The Companies’ practice is to recognize interest and/or penalties related to income tax matters as income tax expense in its combined financial statements. As of and for the six months ended April 30, 2013, no interest and penalties have been accrued in the combined balance sheet and no expense is reflected in the combined statement of operations. At April 30, 2013, federal and state tax returns for fiscal years ending October 31, 2009 and later are subject to future examination by the respective tax authorities.

7.  INCOME TAXES:

   The credit for income taxes from continuing operations is as follows:

       
  10/31/12  10/31/11  10/31/10 
Currently payable:      
                Federal $65,000  $0  ($5,000)
                State 2,000  2,000  2,000 
  67,000  2,000  (3,000)
Deferred:      
                Federal (680,000) (1,331,000) (1,995,000)
                State (659,000) 2,000  (185,000)
  (1,339,000) (1,329,000) (2,180,000)
Total ($1,272,000) ($1,327,000) ($2,183,000)

 

   A reconciliation between the amount computed using the statutory federal income tax rate of 34% and the actual credit for income taxes is as follows:

       
  10/31/12  10/31/11  10/31/10 
Computed at statutory rate ($845,000) ($1,330,000) ($2,039,000)
State income taxes, net of federal income tax (433,000) 2,000  (121,000)
Nondeductible expenses 1,000  1,000  (24,000)
Other 5,000  1,000 
   (Credit) provision for income taxes from continuing operations ($1,272,000) ($1,327,000) ($2,183,000)

   The components of the deferred tax assets and liabilities as of October 31, 2012 and 2011 are as follows:

     
  10/31/12  10/31/11 
Deferred tax assets:    
        Accrued expenses 27,000  $27,000 
        Deferred income 158,000  147,000 
        Defined benefit pension 2,014,000  1,553,000 
        Asset impairment 1,408,000  2,132,000 
        AMT credit carryforward 424,000  364,000 
        Net operating losses 4,662,000  6,287,000 
        Valuation allowance (2,528,000) (2,778,000)
        Contribution carryforward 32,000  32,000 
        Stock options 164,000  164,000 
        Deferred tax asset 6,361,000  7,928,000 

 

     
  10/31/12  10/31/11 
Deferred tax liability:    
        Depreciation 6,777,000  9,398,000 
        Land basis 66,000  834,000 
  6,843,000  10,232,000 
     
        Deferred income tax liability, net $482,000  $2,304,000 

   At October 31, 2012, the Companies have approximately $424,000 of Alternative Minimum Tax (AMT) credit carryforward available to reduce future income taxes.  The AMT credit has no expiration date.

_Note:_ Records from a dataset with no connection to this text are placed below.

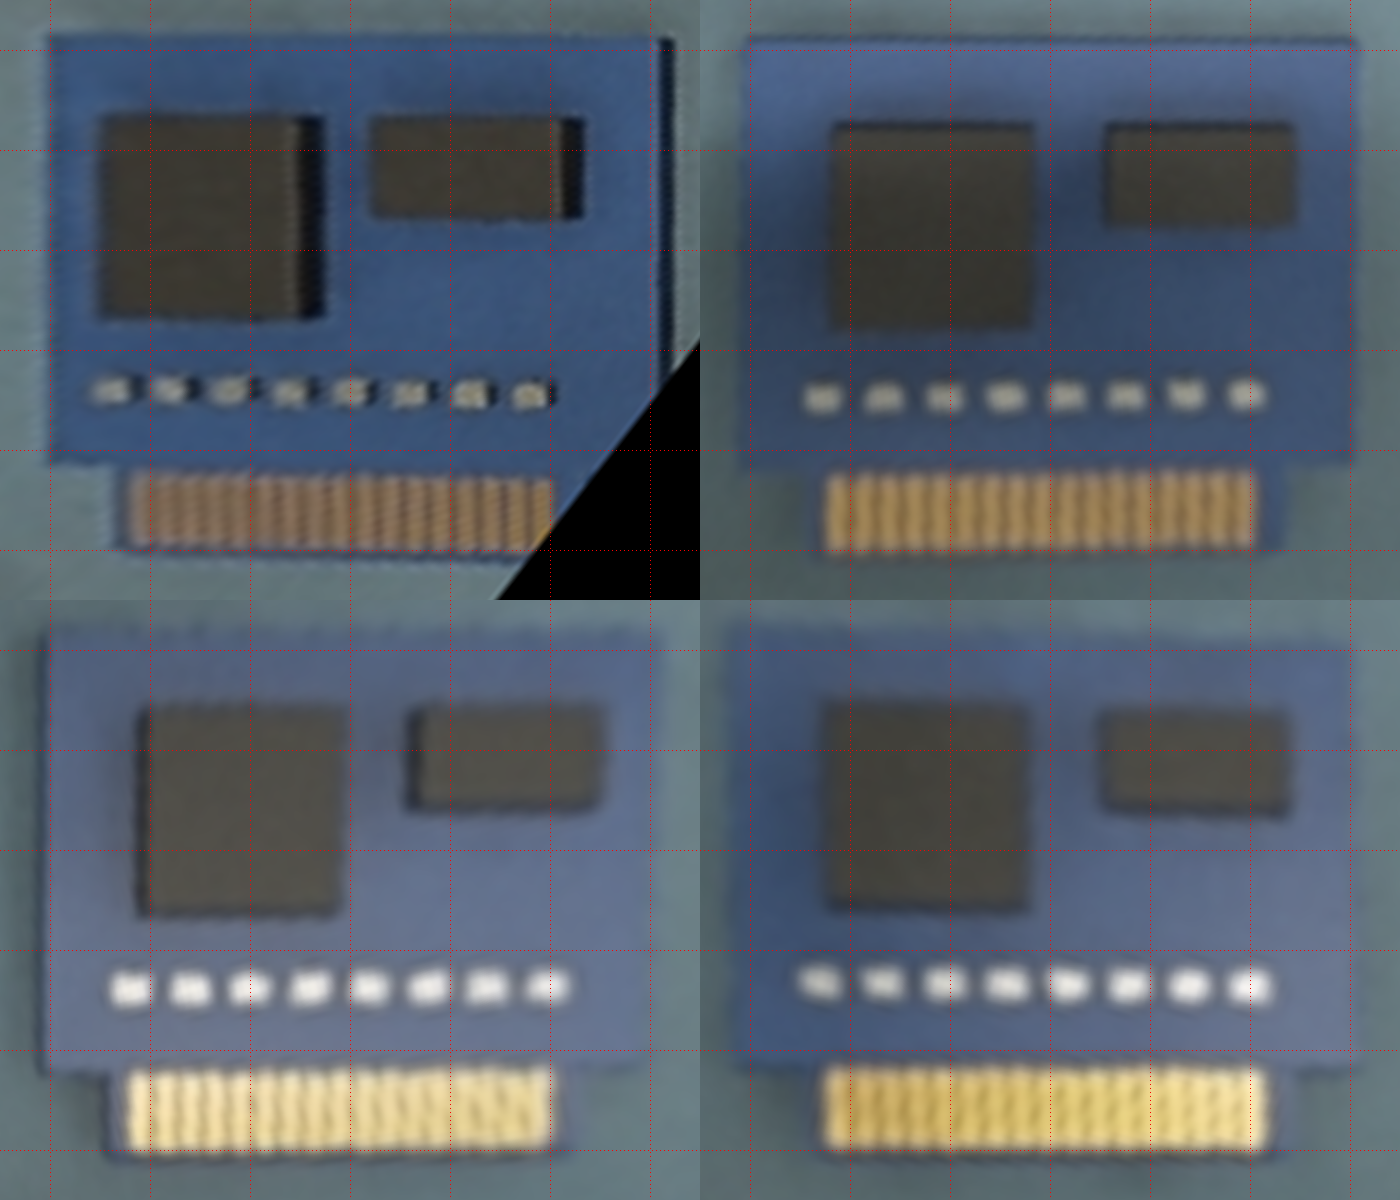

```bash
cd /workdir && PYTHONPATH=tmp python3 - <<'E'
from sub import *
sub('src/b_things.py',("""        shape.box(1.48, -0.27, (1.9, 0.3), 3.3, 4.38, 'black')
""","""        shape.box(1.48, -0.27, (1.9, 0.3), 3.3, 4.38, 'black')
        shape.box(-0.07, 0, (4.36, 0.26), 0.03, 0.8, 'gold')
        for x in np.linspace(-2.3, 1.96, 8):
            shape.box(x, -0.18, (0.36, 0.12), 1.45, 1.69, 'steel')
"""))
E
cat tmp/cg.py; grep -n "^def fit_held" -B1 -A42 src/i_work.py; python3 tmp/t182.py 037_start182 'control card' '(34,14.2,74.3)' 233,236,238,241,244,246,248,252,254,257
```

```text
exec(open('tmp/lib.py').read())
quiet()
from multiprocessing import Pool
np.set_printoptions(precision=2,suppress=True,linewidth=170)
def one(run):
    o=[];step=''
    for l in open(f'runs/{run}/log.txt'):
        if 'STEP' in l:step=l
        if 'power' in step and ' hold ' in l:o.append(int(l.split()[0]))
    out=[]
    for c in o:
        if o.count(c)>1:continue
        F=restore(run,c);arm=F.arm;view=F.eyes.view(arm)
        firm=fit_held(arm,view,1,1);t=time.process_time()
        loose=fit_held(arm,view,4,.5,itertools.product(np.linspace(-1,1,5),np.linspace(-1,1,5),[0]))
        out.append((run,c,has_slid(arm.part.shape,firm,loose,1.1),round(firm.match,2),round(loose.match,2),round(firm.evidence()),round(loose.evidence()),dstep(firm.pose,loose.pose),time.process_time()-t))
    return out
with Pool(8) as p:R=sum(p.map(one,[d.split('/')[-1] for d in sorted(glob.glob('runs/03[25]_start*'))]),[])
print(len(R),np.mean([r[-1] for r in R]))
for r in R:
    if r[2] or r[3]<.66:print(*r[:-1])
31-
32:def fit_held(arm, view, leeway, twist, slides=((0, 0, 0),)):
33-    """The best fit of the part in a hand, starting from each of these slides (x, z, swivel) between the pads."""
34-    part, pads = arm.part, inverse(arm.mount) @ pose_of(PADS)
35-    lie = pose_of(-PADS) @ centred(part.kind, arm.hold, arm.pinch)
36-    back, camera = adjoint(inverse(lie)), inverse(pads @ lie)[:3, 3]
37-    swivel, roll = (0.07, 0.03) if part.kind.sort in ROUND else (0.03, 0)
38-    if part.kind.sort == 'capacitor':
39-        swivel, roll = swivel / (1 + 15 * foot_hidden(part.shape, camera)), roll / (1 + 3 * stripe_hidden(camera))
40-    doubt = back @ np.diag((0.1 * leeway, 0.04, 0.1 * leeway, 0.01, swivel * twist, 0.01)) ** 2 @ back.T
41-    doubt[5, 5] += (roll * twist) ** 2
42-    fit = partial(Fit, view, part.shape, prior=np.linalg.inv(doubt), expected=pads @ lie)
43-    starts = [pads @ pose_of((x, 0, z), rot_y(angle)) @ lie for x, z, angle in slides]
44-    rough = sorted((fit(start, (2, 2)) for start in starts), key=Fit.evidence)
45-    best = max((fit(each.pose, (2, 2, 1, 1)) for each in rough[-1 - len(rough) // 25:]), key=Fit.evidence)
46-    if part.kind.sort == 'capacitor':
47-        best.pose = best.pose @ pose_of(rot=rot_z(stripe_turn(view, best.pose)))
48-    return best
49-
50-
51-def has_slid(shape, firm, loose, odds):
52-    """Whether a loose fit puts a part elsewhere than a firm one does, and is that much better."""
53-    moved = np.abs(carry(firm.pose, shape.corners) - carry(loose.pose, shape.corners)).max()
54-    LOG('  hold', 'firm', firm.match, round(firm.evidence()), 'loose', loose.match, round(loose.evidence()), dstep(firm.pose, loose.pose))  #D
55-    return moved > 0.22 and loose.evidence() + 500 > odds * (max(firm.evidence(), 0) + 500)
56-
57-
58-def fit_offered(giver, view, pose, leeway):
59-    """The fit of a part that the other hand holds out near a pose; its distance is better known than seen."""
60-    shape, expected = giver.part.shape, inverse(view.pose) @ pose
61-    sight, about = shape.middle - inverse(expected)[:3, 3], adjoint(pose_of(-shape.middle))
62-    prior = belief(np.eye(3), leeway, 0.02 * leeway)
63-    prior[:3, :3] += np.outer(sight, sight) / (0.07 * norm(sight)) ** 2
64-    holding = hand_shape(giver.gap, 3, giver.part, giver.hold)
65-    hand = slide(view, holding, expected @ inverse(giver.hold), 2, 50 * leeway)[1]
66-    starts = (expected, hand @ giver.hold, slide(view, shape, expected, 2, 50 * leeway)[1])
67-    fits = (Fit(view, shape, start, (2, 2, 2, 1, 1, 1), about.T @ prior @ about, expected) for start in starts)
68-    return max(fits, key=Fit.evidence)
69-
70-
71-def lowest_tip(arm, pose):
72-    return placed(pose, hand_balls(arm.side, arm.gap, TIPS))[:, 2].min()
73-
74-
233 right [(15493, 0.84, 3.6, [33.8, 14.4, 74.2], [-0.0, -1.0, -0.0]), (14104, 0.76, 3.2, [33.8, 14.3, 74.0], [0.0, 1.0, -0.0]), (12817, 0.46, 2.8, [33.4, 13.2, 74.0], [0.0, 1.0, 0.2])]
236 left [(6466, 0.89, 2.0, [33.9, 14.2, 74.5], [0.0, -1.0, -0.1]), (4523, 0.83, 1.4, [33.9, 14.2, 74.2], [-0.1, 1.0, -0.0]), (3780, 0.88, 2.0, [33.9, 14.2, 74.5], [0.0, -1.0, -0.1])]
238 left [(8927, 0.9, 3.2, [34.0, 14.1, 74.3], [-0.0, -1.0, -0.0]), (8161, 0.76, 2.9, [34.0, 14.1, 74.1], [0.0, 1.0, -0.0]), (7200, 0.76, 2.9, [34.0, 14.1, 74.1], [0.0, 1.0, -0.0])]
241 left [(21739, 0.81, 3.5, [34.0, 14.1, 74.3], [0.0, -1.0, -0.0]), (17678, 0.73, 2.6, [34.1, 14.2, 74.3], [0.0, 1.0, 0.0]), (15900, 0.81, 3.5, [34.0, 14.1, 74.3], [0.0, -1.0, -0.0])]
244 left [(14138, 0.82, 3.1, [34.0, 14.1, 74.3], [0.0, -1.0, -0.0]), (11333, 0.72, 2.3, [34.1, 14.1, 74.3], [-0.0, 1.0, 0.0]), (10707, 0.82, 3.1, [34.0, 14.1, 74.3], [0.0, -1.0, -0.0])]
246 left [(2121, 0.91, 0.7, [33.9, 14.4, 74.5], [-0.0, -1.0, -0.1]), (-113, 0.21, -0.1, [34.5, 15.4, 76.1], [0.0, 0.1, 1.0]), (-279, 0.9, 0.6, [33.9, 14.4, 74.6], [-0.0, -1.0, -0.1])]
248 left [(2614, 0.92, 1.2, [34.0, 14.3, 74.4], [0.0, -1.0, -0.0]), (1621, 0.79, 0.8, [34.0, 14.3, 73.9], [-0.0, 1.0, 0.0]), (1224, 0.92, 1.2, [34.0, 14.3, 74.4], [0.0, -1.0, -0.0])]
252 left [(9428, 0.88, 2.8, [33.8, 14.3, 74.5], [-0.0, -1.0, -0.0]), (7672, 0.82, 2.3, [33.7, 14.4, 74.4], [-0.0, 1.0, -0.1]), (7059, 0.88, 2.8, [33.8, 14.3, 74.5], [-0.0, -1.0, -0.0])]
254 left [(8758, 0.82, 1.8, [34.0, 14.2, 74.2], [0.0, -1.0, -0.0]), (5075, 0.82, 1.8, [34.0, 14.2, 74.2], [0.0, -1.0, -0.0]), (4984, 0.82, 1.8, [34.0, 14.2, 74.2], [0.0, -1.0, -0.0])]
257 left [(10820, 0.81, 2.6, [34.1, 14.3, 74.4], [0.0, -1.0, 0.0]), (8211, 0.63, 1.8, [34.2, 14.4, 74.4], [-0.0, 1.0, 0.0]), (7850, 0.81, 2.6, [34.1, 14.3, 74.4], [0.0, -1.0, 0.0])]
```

   At October 31, 2012, the Companies had available approximately $6,276,000 of federal net operating loss carryforwards which will expire from 2025 to 2032. The Companies also have state net operating loss carryforwards of approximately $25,305,000 that will expire from 2020 to 2032.  The Companies have recorded a valuation allowance against state net operating losses, which are not expected to be utilized.

   The Companies recognize interest and/or penalties related to income tax matters in income tax expense.

   At October 31, 2012, the Companies had unsettled federal tax returns for Fiscal 2009, 2010 and 2011 and unsettled state tax returns for Fiscal 2009, 2010 and 2011 for the states of Louisiana, Minnesota, New Jersey, Pennsylvania, South Carolina, Texas and Colorado.